We have all had the unsettling feeling that our smartphones are reading our mind. You Google “sandwich places near me,” and then five minutes later you get a Facebook ad for Panera or Subway. Your phone isn’t reading your mind, but neither is it a coincidence.
Beginning this week, iPhone users should be able to exert a little more control over the data that app makers utilize to make those personalized ads and notifications show up. Apple is introducing new privacy measures that would, in theory, give customers control over whether they give their data away or not, and if they do, knowledge of what type of data they are handing over to companies.
With the introduction of iOS14 in June 2020, Apple introduced a “privacy nutrition label” for all apps. Every application in the App Store, even those made by Apple, is required to summarize what that app is doing with your data. These labels (seen below) show two things: the data the app uses to track you and the data that is linked to your identity in the eyes of advertisers.

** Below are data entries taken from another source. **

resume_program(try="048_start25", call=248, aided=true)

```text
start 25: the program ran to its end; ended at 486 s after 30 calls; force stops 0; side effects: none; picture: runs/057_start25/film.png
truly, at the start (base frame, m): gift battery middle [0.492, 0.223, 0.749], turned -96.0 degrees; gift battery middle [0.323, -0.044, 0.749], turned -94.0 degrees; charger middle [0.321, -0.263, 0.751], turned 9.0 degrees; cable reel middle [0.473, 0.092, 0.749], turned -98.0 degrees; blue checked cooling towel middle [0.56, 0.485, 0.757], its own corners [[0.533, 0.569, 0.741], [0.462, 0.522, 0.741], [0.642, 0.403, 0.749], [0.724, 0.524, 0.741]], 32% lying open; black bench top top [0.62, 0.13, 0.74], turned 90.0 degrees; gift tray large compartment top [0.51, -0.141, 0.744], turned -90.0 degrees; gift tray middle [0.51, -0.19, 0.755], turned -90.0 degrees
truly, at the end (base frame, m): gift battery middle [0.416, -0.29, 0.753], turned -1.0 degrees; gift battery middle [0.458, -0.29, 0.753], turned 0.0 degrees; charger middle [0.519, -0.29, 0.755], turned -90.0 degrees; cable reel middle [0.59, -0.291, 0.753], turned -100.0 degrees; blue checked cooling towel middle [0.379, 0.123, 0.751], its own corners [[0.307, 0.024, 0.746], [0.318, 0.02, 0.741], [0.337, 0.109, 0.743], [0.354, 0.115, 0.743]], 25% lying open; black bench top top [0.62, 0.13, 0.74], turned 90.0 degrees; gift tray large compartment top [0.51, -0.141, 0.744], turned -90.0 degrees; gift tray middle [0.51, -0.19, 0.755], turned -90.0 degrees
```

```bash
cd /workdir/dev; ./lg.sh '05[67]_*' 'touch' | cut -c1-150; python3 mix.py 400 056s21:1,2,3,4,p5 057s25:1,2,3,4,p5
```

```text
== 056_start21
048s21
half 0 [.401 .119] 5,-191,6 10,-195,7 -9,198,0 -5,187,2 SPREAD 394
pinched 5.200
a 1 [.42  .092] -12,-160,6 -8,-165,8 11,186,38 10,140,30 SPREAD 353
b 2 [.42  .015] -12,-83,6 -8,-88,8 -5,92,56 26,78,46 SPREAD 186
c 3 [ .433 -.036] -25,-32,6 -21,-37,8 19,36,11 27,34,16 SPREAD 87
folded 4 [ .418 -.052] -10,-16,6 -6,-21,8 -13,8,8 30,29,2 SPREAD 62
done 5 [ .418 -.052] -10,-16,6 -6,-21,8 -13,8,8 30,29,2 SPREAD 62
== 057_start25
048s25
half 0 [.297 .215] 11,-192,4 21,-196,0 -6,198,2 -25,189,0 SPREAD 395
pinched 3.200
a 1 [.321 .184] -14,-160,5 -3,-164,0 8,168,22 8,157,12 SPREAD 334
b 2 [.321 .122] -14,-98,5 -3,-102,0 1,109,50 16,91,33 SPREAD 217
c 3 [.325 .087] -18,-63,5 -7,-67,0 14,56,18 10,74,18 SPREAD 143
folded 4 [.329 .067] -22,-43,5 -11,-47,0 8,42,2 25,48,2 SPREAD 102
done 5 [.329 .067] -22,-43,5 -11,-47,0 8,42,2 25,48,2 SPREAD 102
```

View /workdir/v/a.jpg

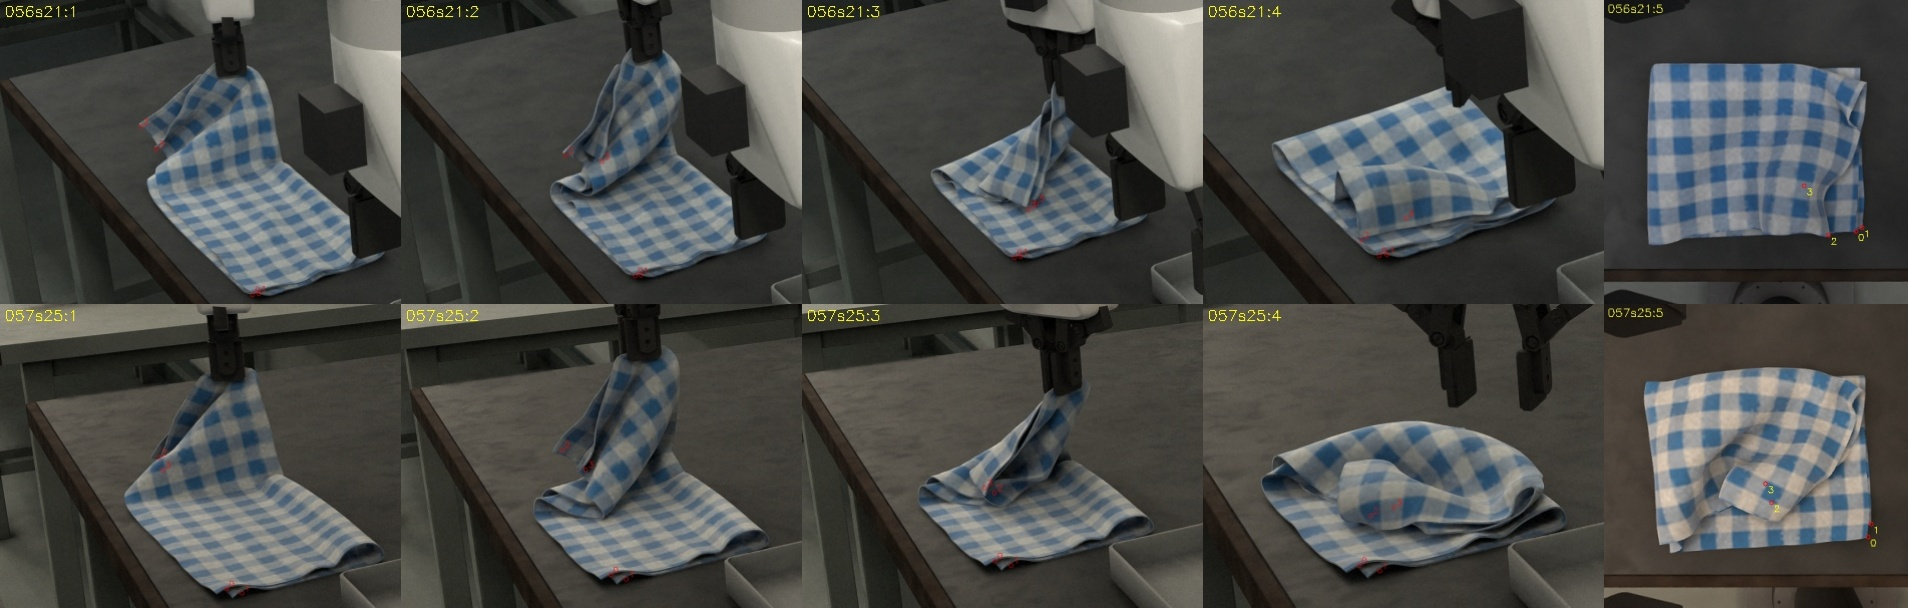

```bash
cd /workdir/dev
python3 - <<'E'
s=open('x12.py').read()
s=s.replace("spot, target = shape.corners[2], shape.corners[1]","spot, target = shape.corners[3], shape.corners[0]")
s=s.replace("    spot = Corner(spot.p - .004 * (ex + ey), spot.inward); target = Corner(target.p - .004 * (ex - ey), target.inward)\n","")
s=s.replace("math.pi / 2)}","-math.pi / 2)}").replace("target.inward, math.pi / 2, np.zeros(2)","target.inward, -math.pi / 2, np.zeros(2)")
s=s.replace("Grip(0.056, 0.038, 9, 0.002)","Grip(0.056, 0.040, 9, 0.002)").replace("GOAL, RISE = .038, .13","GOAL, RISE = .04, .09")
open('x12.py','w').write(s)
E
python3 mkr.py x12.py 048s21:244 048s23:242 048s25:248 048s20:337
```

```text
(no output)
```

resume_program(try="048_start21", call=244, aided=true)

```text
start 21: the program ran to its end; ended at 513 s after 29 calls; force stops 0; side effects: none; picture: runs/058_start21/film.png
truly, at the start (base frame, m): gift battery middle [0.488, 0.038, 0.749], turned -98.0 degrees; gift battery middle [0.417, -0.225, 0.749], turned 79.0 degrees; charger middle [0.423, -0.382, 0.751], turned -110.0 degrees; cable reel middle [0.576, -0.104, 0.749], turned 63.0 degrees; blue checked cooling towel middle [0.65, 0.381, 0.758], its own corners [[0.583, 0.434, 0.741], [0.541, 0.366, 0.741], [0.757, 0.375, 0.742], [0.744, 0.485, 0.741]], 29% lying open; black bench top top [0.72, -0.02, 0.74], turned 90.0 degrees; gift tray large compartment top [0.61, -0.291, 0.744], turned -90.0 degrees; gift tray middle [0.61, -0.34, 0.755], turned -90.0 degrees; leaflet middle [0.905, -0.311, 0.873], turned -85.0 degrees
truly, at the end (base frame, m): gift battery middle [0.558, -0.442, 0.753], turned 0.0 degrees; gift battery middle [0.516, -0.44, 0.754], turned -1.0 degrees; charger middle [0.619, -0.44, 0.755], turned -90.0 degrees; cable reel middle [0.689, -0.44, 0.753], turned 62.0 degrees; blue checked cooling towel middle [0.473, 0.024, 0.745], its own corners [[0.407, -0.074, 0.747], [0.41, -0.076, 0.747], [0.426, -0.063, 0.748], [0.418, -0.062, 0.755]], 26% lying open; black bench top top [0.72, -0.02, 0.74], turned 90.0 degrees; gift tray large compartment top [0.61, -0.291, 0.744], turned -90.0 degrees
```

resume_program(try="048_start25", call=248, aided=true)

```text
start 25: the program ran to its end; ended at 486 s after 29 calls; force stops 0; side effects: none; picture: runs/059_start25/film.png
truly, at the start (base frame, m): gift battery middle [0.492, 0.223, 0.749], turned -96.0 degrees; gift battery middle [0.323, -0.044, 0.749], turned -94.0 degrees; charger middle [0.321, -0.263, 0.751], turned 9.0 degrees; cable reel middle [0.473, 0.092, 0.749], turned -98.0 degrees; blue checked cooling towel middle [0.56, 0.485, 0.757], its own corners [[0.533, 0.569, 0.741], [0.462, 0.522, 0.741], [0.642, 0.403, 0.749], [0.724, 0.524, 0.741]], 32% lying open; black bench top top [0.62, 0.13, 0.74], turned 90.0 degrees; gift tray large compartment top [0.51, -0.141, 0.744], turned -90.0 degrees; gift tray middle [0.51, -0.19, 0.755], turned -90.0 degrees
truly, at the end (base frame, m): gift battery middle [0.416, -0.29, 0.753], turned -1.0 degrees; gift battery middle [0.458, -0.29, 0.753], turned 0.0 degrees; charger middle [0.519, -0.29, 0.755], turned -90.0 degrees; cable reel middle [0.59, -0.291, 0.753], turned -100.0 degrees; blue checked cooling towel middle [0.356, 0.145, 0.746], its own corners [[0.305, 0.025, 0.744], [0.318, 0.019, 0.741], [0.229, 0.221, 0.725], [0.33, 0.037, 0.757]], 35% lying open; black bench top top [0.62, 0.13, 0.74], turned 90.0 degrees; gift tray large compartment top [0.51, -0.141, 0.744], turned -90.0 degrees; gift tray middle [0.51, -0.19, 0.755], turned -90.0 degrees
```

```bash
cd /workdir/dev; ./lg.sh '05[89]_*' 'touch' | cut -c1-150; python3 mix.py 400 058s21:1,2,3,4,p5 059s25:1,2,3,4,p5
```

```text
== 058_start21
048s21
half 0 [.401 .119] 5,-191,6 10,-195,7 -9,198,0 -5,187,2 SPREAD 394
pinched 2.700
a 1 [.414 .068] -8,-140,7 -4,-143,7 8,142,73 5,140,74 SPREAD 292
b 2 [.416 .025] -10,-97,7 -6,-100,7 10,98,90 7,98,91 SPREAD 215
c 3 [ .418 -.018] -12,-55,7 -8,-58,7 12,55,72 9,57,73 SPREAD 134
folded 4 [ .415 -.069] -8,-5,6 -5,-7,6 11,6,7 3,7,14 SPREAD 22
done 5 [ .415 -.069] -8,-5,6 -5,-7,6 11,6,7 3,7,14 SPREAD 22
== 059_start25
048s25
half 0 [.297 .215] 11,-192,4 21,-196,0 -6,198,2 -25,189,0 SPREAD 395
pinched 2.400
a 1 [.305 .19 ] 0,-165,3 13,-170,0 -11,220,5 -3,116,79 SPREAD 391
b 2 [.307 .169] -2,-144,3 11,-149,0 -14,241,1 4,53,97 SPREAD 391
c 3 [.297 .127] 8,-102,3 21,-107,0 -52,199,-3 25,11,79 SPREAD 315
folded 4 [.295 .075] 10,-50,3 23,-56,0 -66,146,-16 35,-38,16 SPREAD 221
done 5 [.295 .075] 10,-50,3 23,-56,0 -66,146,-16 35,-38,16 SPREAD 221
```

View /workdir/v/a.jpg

These labels are seen on the landing page of apps available in the App Store.
Some apps hoover up even more of your data than your financial information or location. Both Instagram and YouTube have access to your search history, your browsing history, “sensitive info” and “other data.” There’s a common saying about social media and free apps that “if you’re not the customer, you’re the product.” And we are all lucrative products. The average American adult’s data is worth about $4.91 per month, according to a study published in Strategy+Business magazine. That may not seem like much, but over the average person’s lifetime, that’s a lot of data and a lot of money. Overall, the data economy has been valued at $227 billion and is expected to reach $400 billion by 2025.